Mas, quem são os ufólogos? São visionários? Loucos? Pessoas que não tem o que fazer? Pessoas deslocadas psicologicamente, do meio social em que vivem? Desocupados com a vida e com as coisas que realmente valem a pena? –Claro que não!

Talvez, o ufólogo seja uma pessoa que tenha capacidade mental a mais; aquele que “num relance” de segundos ou minutos, compreende e sente o mundo onde vive, em detrimento daquelas pessoas que, para a mesma compreensão e sentimento, levam anos. Isso não quer dizer, em absoluto, que seja superior em nada, a qualquer ser humano.

O ufólogo é aquela pessoa que, possuindo uma intelectualidade mais aguçada, não se contenta apenas com a sociedade tradicional e as coisas que ela oferece. O ufólogo é aquela pessoa que não tem medo de perguntar: -“Estamos sós no Universo?” E não tem medo da resposta: -“Não!” As barreiras propositadamente colocadas na humanidade, podem ser vencidas na maioria das vezes pelos ufólogos.

Medo. Eis a palavra de dominação, mais usada em nossa sociedade e desprezada pela Ufologia. Talvez, a grande maioria das pessoas tenham medo de possuir suas próprias opiniões; de tentar algo diferente na vida e serem mais felizes. São os seres humanos “carneiros”, que não pensam. Tem pavor de pensar; tem preguiça de refletir e não sabem (em muitos casos), o que seja raciocinar, de fato. Os “carneiros tem verdadeiro horror de sair um milímetro sequer, dos tradicionalismos estabelecidos para emburrecer as massas humanas. Por isso que o filósofo inglês Francis Bacon ( 1.561 – 1.626), já dizia:

     -Quem não quer pensar é um fanático!
      Quem não pode pensar é um idiota!
      Quem não ousa pensar é um covarde!

O dia em que quase todos tiverem uma profunda reflexão mental, estaremos acabando de vez com os racismos, classismos, sexismos e uma série enorme de preconceitos que emperram e atrasam a evolução humana e, sem dúvida alguma, são motivos de dor e tristeza ao Supremo Criador. Se essas pessoas não conseguem uma reflexão mental, para acabar com os preconceitos entre os próprios seres humanos, logicamente, não terão condições de tentar entender a existência de vida em outros lugares do Universo.
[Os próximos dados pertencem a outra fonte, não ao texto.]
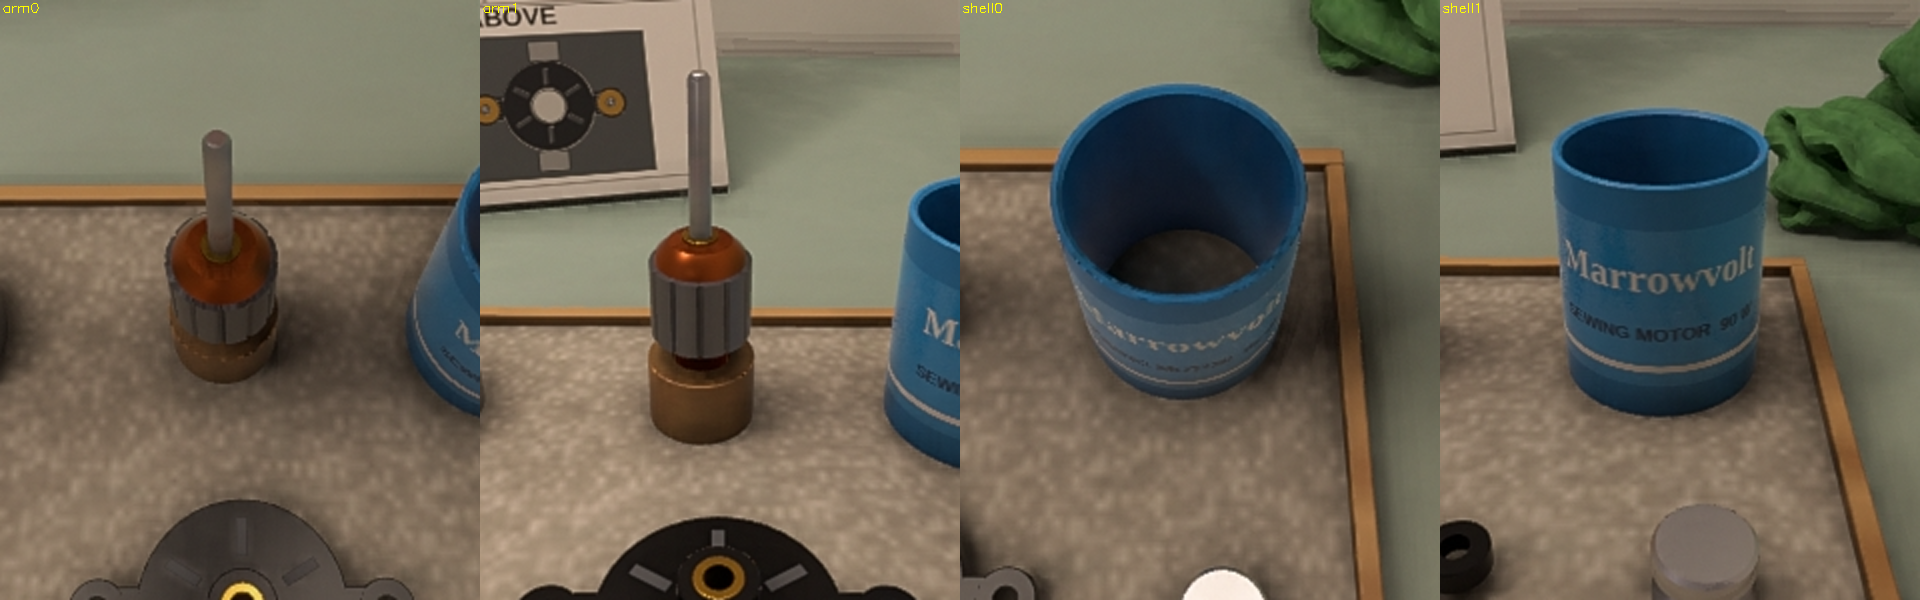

Não sendo superior a ninguém, o ufólogo é diferente porque faz parte daqueles seres humanos que não são “carneiros”; que alçam vôo nas investigações desse fenômeno popularmente chamado de discos voadores, cujos registros se perdem na noite dos tempos da História. Daí encontrarmos pinturas de Objetos Voadores Não Identificados em cavernas e locais pré-históricos de vários lugares do mundo, como na África do Sul, Tassili – Norte do Saara, Val Camonica – Itália, Fergana – Itália, Usbequistão, etc.. Pelo que as pesquisas ufológicas indicam, não existe um só continente habitado plenamente, no qual, desconcertantes descobertas referentes a extraterrestres não tenham ocorrido.

A Ufologia, como a própria História, quebra barreiras, dissolve e tenta sublimar o racismo, sexismo, classismo e a infinidade de preconceitos; tenta mostrar a verdadeira trajetória da evolução humana nesse Planeta e, mostrando uma parte apenas dessa verdade, em muitos casos, esta verdade choca-se com interesses econômicos e políticos, ocultos atrás de fachadas das mais variadas, inclusive religiosa. E, quem está pronto para aceitar certas verdades? Claro que a Ufologia não é e nem pretende ser uma “Ciência” perfeita e no meio da mesma, há muito engodo. Nos dias em que vivemos, nada é mais atrasado intelectualmente do que certos ataques que os ufólogos sofrem.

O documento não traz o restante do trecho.